Os esforços de atualização teórica dos estudos de História da Música no Brasil foram marcados na década de setenta pela discussão acerca da necessidade de revisões de perspectivas, argumentos e valorações de uma historiografia musical marcada pelo nacionalismo e que se perpetuavam de forma nem sempre refletida na pesquisa musical. Essa discussão desenvolveu-se com a criação do Centro de Pesquisas em Musicologia da sociedade que procurava uma renovação dos estudos culturais através de um direcionamento da atenção a processos e que constitui hoje a Organização de Estudos de Processos Culturais em Relações Internacionais.

A convicção de que a música no Brasil apenas passava a merecer mais propriamente a qualificação de brasileira a partir da obra de compositores que utilizaram-se de elementos do patrimônio tradicional popular ou nele se inspiraram levava a uma desvalorização de todo um passado musical, surgindo a própria obra de compositores de extraordinária projeção e significado sob a mácula de atitudes e procedimentos de emulação de correntes européias. (A.A.Bispo, "O século XIX na pesquisa histórico-musical brasileira: Necessidade de sua reconsideração". Latin American Music Review (The University of Texas) 2/1 (1981), 130-142)

Reconheceu-se que Nepomuceno foi um dos muitos exemplos que testemunhavam os estreitos elos entre contextos brasileiros e europeus no desenvolvimento das aspirações relativas à criação de uma linguagem musical de características e expressão nacional, o que demonstrava a artificialidade de visões e argumentos de correntes de pensamento de orientação nacionalista.

O desenvolvimento das pesquisas revelava já há muito paralelos e elos entre a criação de exponentes vultos da história da composição musical no Brasil e desenvolvimentos em outros países americanos e europeus.

Questões de revitalização de perspectivas nacionalistas na música religiosa

O problema teórico reconhecido reagravou-se com o desenvolvimento da música religiosa do período pós-conciliar que, com a intenção de possibilitar uma maior participação ativa do povo na liturgia, levou em muitos casos a uma retomada de posições e anelos que haviam caracterizado o pensamento nacionalista do passado.
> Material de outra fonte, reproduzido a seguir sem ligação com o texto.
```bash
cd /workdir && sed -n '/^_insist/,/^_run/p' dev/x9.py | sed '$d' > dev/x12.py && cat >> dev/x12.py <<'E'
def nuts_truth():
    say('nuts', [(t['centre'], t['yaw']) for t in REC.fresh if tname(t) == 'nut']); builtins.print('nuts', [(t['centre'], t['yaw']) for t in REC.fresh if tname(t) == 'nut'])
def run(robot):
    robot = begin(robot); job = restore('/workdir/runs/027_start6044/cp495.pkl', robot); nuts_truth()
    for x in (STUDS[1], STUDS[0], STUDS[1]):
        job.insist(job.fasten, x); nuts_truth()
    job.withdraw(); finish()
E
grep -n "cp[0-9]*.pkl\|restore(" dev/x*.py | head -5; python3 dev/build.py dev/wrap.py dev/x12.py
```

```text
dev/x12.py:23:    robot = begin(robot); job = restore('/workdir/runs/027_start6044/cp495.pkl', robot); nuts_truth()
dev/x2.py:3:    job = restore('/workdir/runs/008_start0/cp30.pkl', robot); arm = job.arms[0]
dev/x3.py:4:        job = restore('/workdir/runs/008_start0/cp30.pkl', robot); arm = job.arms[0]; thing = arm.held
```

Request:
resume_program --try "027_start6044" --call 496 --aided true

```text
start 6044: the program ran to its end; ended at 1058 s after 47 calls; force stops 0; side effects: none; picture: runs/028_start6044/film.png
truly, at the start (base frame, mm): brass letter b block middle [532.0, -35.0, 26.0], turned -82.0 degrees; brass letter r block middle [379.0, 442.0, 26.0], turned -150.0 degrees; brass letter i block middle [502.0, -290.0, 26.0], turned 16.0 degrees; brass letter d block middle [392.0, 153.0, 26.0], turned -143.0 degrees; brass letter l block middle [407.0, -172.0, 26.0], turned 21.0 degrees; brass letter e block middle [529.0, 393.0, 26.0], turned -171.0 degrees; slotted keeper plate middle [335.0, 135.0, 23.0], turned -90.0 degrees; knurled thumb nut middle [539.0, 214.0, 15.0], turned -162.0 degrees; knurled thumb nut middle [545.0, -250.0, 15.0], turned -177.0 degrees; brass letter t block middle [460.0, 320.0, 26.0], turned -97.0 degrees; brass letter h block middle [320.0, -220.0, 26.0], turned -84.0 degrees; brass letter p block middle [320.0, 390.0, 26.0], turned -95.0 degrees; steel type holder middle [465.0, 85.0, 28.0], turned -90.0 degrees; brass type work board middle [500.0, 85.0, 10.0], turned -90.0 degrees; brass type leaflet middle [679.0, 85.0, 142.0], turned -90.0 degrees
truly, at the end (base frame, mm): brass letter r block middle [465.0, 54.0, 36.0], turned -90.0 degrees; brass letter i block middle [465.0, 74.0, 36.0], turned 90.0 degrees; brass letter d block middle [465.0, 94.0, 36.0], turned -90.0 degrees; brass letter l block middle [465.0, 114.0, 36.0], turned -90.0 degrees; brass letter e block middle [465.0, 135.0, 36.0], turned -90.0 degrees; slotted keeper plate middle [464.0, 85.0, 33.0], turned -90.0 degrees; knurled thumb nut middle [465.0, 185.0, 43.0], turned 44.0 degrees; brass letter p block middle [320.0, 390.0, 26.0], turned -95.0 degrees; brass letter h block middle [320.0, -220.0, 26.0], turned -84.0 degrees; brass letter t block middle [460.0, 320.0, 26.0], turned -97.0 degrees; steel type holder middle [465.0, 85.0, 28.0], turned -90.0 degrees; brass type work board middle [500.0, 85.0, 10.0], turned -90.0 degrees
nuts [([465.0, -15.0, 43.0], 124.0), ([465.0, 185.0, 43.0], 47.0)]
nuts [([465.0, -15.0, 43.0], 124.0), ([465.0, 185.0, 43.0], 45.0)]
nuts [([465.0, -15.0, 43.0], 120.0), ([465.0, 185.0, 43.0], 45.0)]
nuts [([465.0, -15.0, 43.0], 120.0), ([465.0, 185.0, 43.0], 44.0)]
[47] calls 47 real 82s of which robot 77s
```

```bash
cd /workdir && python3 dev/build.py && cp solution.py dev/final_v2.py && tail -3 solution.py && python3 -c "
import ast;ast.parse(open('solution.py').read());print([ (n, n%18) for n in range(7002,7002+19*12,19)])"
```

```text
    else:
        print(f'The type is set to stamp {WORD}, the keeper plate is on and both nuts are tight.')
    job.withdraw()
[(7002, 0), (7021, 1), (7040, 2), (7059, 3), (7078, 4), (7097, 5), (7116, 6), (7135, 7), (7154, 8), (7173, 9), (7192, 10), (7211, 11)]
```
Também esse desenvolvimento levava a uma desqualificação do passado musical, afastando da prática o repertório em latim, o Canto Gregoriano e a polifonia, assim como o órgão. Completava-se, assim, um processo de empobrecimento da vida musical e mesmo de destruição de patrimônio desencadeado com a restauração litúrgico-musical do passado mais remoto.

Essa situação, grave sob diferentes aspectos, levou à iniciativa de realização de um simpósio internacional que, pela sua própria programação, trouxesse à consciência a necessidade de se considerar as expressões do passado de todas as suas épocas a partir de seus próprios pressupostos, valorizando-as adequadamente como partes integrantes de um patrimônio marcado por diversidade e, ao mesmo tempo, por unidade. As atenções voltaram-se aqui às diferentes acepções de Unidade na Diversidade e, consequentemente ao complexo cultural na sua ordenação interna e suas transformações. ((Bispo, A.A.,"Kirchenmusik und Kulturfragen in Brasilien", Kirchenmusikalisches Jahrbuch, 70 (1986), 123-141)

Na sessão em que se tratou da obra de compositores que tanto se dedicaram à música sacra como também se destacaram com composições de intenções nacionais, retomou-se a já antiga discussão relativa às relações entre o Universal e o Nacional na música.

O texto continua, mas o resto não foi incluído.